Several genomic studies are being done in Autism Spectrum Disease (ASD) aiming to understand the genetic architecture of the disorder and to identify genes and causative genetic alterations. This increase in the use of next generation sequencing techniques is demanding support of powerful computers to storage and process big data, besides specialized bioinformaticists to run tools and design scripts. In addition, the filtering strategy to determine which variants are indeed pathogenic, particularly for the missense variants, remains challenging and requires specialized biological knowledge and pipelines to accelerate multiple analysis considering several hypotheses simultaneously.

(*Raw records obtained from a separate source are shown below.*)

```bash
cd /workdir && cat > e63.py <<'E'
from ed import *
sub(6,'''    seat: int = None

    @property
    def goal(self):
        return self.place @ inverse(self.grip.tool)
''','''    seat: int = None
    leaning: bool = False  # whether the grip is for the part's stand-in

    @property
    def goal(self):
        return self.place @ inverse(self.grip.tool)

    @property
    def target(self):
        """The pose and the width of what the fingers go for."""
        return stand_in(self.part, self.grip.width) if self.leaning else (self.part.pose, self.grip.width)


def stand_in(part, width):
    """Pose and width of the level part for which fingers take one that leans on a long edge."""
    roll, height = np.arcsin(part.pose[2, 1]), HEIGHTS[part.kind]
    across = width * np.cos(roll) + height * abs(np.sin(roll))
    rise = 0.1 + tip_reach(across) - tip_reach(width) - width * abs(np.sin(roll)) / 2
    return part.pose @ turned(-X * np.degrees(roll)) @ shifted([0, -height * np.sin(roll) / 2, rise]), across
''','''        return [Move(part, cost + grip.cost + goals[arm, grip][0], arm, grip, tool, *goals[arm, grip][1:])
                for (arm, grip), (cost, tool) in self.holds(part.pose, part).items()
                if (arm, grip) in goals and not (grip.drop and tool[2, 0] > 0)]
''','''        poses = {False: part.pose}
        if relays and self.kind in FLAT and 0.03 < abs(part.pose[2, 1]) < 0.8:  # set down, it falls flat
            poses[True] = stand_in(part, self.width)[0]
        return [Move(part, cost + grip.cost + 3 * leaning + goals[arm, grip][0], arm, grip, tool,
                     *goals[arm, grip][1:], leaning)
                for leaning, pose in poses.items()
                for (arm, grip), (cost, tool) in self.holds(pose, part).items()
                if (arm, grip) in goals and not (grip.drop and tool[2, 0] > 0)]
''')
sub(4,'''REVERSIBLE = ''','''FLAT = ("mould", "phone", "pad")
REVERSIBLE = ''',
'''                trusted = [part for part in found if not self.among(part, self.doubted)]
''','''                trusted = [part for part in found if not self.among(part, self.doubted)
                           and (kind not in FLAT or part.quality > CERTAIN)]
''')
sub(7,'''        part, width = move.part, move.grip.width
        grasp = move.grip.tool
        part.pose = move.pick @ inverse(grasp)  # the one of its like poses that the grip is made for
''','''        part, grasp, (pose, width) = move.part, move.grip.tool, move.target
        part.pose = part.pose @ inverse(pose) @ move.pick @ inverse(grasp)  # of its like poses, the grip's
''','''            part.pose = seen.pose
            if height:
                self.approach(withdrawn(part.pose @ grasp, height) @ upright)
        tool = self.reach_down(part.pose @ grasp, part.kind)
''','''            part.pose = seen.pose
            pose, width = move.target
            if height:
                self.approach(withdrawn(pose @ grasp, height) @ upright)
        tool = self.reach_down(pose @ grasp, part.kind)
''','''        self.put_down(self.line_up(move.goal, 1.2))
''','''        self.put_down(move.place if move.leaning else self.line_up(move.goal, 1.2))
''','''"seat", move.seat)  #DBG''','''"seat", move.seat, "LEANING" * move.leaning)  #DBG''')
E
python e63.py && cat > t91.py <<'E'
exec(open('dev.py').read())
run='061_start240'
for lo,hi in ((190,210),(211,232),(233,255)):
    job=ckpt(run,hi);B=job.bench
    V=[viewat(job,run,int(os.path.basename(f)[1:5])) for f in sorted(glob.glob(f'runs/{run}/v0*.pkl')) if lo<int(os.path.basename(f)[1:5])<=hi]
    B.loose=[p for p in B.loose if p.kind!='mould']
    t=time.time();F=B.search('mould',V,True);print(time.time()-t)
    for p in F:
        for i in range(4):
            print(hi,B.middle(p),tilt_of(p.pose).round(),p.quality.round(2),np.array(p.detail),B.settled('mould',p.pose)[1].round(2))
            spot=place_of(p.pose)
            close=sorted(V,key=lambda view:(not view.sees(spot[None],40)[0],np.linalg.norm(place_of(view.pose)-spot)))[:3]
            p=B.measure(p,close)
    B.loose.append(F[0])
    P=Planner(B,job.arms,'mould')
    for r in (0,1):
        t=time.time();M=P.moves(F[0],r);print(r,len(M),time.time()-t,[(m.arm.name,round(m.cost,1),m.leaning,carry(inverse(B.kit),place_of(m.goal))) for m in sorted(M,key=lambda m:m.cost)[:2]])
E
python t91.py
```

In this context, some important steps in the process of filtering variants are essential, as populational databases to check variant frequency, the variant type to predict its impact to protein, functional studies and clinical evidence of previous cases with variants in the same gene presenting consistent phenotype data. More than 1000 genes were already described in patients with ASD, but many of these genes remain with an unclear role in the pathogenesis of the disease, mainly due to lack of evidence of other patients harboring pathogenic variants in these genes that could validate them. Our research group identified more than 20 new candidate genes in ASD patients and certainly will identify more genes in the analysis of the septets, which is the one of main aims of my PhD project. However, the role of these genes it is not clear and validation of these candidates in another cohort is essential to confirm these loci as novel ASD candidates. Then, our aim is to improve our exome data analysis process, from the bioinformatics tools to the filtering variants strategy, as well as to evaluate new candidate genes, that were already found by our group and that will be identified in next analysis steps, using the largest cohort of ASD patients available. Considering that one of our difficulties is also to process large amounts of big data, we expect to analyze them with an expert and specialized bioinformatics group. Additionally, we aim to implement whole genome sequencing analysis in our center and we expect to be trained in this type of data analysis, not only for point variants but also for structural variants, which may generate more robust information about genomic alterations in ASD.